大きな窓いっぱいに広がる透明なオレンジ色に目を向けたユメコは、まぶしそうに目を細くした。

「今日も暑かったですね」

 ピクチュア・ウィンドウを背にした青年が、気遣わしげに声を掛けている。巨大な窓の前に設えてある机の主――所長だ。

 壊れかけたクーラーが、カラカラと音を立てはじめる。

「そうですね」

 ユメコはちょっと笑って、席から立ち上がった。

「所長、コーヒーお淹れしましょうか? いつものでよろしければ」

「ああ、ありがとう。それをいただいたら、今日はもう閉めてしまおうか」

 閉める、とは事務所のことだ。今日もお仕事の依頼はないから営業終了、これで帰ってもいいよ、という意味なのだ。

 ユメコは椅子を丁寧に席へ押し戻してから、キッチンスペースへ向かった。

 ふうわりとした絨毯が足音を吸収する。とはいっても、ユメコの靴はかかとが低いローファーだ。カツカツ、という小気味よい音は立てられっこないのである。

 加えていえば、地味な色合いのスカートに、白いブラウス。ぴったりの、ではなく、ちょっぴりダブついた感じの。

 髪の色は薄い茶色。

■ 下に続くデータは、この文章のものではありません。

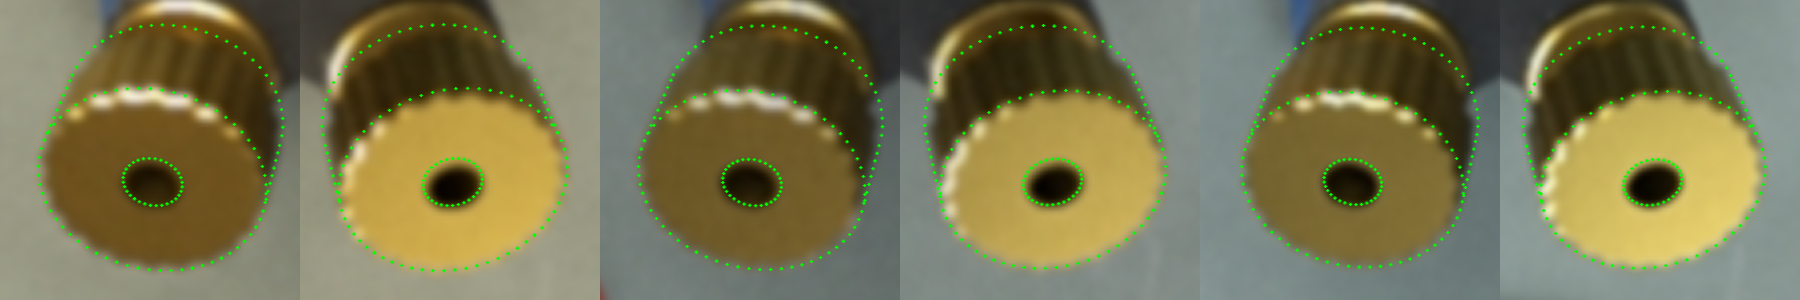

ただし――染めたものではない。

 生まれつきのコンプレックスのもとである薄い髪と瞳の色は、日本人なのにどうして、と嘆きたくなるような淡色であった。それでもさらりとした髪質は気に入っているので、長くのばしている。

 もっとも今は、飾り気のないお団子状にひっつめてあるのだった。

 都内の高層ビルの事務所には、相応しくないくらいの地味っ子だと自分でも思っている。

「まあ……バイトだから、ね」

 いつか社会人になったら、こんなオフィスビルに似合いそうな、スーツを着込んだキャリアウーマンになれるのかなぁと思い描き、ユメコはひとり照れたような笑顔を浮かべた。

 キッチンスペースはすっきりとしている。余計なものはない。冷蔵庫を開け、冷やしてあったアイスコーヒーのピッチャーを取り出した。

 フィルターで丁寧に漉し、氷と一緒にグラスに入れる。仕上げに薄くスライスしたライムを乗せれば完成だ。

「すっかり手馴れちゃったなぁ……」

 一応事務、というか秘書というか、コーヒー淹れ担当というか――仕事が入らないのだから仕方がない。パソコンも机に置いてあるが、日常ではあまり役に立っていなかった。

 ほとんど依頼も仕事もないのに、こんな立派なオフィスビルに事務所を維持できているのは何故なのか。

 理由はいたって簡単――所長である相澤翔太が、お金持ちの次男坊だからである。

 親に独り立ちをしろと言われたらしく、自分にできることを考えて「私立探偵」なるものをはじめたとユメコは聞いている。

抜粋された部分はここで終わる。